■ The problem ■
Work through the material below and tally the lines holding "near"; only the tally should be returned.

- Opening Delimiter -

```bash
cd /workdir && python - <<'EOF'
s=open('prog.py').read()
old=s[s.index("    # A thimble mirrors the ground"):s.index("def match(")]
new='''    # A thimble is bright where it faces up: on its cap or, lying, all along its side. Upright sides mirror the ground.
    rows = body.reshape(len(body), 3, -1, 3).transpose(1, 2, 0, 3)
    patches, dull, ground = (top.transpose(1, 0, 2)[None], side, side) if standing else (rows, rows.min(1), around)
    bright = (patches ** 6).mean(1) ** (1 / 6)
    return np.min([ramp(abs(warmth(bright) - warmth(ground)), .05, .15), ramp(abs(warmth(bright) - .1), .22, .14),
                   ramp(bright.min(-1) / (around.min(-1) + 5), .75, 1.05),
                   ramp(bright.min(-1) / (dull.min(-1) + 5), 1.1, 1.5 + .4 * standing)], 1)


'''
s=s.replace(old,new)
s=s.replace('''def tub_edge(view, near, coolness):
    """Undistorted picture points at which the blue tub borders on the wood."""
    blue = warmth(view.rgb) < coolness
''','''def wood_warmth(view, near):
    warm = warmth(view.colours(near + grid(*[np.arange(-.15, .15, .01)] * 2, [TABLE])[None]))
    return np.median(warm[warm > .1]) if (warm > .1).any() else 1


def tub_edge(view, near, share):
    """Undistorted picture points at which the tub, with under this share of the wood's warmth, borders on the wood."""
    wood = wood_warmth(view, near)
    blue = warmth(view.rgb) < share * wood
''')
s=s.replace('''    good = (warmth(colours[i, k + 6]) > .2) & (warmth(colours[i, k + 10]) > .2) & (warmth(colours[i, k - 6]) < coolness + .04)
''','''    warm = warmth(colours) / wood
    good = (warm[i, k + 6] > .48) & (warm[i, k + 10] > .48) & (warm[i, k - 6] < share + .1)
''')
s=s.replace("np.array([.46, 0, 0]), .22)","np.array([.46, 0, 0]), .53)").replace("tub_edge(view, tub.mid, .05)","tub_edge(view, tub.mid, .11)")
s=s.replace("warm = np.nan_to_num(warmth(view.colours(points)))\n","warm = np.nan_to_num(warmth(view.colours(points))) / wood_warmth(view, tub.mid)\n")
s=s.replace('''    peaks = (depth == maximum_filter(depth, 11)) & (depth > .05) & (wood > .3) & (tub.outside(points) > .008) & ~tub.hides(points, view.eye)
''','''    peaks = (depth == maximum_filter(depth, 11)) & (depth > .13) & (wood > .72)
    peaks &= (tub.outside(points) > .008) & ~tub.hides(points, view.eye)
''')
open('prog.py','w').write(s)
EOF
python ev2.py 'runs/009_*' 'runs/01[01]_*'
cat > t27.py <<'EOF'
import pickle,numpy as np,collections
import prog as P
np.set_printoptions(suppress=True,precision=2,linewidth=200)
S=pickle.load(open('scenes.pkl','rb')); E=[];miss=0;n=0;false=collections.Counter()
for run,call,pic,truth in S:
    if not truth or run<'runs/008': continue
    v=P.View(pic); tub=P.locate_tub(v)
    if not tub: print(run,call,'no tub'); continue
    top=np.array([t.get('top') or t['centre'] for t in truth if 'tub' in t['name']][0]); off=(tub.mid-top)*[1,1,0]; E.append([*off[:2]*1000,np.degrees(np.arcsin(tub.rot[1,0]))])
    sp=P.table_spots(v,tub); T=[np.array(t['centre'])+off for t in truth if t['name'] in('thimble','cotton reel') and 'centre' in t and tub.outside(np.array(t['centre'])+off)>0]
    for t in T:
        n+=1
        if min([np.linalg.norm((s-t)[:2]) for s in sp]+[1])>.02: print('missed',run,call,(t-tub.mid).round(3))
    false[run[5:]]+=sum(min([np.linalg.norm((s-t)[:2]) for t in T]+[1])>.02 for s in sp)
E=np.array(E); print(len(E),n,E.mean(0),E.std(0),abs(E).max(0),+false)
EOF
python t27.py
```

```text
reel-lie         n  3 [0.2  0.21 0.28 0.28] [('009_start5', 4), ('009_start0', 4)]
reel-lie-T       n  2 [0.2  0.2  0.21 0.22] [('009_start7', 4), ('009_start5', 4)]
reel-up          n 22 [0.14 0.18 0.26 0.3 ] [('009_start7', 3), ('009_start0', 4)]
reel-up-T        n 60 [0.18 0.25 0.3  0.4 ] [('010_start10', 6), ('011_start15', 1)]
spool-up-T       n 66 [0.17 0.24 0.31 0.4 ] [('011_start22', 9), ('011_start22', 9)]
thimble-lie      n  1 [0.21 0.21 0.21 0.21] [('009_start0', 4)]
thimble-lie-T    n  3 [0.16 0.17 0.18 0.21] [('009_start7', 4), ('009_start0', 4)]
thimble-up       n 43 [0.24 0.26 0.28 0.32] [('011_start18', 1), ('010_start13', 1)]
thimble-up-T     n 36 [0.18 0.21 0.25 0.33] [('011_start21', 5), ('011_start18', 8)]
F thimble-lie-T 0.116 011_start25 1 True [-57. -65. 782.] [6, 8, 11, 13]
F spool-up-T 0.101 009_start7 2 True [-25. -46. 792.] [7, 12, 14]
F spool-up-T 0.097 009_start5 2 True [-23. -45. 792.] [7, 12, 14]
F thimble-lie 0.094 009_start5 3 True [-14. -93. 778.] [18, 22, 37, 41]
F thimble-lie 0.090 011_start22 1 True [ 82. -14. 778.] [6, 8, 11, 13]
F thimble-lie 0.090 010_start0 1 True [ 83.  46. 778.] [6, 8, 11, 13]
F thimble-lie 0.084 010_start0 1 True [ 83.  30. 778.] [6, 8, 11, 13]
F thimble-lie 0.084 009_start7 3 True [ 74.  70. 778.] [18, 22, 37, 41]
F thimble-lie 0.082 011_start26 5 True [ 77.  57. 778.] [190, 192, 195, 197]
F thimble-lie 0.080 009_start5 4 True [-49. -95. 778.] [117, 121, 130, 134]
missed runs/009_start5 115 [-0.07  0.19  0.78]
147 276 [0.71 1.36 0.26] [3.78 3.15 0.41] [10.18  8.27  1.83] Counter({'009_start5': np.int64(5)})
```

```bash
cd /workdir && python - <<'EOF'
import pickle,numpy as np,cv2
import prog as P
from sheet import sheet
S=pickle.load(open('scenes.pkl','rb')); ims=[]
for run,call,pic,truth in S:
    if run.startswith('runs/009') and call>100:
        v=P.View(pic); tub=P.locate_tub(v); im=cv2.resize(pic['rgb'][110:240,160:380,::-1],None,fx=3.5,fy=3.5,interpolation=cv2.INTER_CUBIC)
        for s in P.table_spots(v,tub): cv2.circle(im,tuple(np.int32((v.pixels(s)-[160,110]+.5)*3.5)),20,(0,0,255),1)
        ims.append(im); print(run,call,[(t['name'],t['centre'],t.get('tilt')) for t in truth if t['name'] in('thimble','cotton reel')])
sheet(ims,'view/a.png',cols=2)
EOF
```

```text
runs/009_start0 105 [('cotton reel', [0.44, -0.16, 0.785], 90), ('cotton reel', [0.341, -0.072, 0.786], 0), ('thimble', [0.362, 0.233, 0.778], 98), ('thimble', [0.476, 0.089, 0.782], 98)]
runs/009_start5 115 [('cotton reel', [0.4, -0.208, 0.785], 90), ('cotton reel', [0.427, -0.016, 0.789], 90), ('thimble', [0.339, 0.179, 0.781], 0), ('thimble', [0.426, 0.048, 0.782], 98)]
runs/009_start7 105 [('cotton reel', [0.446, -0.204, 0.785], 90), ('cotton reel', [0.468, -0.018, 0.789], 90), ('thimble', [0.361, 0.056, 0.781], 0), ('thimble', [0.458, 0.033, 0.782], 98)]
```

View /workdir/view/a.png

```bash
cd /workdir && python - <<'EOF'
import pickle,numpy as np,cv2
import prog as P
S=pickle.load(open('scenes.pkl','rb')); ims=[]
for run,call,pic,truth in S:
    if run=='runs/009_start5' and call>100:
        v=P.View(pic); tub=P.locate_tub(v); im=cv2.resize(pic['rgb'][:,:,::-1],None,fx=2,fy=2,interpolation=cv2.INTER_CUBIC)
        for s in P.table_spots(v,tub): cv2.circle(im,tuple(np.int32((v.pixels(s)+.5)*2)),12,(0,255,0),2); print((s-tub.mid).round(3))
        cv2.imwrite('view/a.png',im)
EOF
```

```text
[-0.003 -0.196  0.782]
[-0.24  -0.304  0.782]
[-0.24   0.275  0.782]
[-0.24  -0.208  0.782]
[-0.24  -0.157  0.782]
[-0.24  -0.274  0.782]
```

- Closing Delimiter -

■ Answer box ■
5